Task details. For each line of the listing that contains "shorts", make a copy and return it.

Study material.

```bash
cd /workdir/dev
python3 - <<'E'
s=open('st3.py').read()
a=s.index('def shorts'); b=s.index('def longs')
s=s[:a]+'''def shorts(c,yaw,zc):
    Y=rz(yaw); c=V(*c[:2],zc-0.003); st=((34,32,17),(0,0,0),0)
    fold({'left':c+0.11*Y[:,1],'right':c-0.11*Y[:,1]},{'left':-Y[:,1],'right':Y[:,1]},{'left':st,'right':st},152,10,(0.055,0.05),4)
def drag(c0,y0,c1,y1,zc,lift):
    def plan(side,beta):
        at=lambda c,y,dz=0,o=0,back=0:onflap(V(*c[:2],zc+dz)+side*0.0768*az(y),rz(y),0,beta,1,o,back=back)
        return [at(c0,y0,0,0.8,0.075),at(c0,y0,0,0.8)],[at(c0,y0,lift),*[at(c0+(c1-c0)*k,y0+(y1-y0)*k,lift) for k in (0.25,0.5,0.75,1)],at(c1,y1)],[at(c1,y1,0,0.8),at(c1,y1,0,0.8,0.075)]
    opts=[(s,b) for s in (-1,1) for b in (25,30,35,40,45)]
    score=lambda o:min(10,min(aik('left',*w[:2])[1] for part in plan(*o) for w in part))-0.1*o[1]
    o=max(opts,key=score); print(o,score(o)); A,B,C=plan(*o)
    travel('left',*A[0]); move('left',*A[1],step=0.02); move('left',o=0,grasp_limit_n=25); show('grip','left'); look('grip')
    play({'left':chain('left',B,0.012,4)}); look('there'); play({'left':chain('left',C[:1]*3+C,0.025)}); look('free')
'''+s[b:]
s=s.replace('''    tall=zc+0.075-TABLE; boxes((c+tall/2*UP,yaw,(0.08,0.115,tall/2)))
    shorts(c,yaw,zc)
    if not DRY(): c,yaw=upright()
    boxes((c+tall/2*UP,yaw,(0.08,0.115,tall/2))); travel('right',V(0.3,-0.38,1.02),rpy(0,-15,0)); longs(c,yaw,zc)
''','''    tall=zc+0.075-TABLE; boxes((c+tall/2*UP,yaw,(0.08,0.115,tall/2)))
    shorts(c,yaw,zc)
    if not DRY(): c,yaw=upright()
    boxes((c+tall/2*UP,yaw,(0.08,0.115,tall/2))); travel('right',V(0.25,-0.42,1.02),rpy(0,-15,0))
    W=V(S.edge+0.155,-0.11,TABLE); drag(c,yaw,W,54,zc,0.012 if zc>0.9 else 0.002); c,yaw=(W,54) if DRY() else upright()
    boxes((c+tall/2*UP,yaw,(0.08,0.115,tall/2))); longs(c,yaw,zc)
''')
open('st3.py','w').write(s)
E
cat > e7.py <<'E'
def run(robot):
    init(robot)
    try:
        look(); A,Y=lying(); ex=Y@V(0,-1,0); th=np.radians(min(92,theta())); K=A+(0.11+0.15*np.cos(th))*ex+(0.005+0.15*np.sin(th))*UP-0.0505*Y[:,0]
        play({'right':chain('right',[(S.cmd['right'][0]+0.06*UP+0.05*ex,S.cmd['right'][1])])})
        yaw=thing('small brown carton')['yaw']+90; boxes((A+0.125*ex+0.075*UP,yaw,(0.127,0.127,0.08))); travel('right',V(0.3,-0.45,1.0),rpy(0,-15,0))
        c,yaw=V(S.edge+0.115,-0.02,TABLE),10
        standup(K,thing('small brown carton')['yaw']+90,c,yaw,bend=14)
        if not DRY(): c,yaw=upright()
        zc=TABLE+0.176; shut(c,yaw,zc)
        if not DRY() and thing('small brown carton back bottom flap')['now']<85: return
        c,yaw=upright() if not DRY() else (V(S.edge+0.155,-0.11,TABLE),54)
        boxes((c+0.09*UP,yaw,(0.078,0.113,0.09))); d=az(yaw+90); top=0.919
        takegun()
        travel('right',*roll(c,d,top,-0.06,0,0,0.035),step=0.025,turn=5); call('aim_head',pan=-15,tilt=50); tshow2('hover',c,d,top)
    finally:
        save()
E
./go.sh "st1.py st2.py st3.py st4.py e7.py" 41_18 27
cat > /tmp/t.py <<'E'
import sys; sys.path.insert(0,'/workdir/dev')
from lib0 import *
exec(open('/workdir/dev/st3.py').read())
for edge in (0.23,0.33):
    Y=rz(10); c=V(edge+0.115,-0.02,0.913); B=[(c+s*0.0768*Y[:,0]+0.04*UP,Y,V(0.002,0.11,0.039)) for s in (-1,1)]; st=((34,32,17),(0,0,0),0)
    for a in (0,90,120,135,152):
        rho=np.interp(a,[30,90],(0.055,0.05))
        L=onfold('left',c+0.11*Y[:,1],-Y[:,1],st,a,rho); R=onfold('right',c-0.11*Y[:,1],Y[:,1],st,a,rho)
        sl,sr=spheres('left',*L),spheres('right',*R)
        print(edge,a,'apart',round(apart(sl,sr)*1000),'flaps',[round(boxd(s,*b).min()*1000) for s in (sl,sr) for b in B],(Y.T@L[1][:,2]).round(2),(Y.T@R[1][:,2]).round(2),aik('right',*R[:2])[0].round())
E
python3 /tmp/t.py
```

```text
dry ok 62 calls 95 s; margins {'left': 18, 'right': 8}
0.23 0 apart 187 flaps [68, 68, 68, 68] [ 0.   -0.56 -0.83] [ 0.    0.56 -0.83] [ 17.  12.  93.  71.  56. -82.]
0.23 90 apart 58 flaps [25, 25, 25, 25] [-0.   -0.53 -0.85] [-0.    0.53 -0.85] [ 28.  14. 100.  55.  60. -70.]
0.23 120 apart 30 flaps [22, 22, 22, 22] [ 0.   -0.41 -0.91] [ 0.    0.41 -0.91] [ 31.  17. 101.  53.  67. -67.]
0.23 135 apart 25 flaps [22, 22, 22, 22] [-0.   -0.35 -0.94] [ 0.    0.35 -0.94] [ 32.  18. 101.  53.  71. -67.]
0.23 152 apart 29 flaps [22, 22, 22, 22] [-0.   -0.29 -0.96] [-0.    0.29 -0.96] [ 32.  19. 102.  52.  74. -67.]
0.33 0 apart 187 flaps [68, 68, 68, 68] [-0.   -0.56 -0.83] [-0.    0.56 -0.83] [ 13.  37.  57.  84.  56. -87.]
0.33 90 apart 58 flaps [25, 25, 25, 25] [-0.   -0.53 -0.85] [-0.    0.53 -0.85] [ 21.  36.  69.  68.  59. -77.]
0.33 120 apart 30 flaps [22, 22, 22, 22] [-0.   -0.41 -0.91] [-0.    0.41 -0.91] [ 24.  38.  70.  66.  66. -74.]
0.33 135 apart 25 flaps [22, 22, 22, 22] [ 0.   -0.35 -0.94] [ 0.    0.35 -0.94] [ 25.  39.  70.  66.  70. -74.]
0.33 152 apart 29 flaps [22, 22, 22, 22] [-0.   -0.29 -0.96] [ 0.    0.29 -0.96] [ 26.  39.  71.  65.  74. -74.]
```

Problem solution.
a=s.index('def shorts'); b=s.index('def longs')
s=s[:a]+'''def shorts(c,yaw,zc):
    shorts(c,yaw,zc)
    shorts(c,yaw,zc)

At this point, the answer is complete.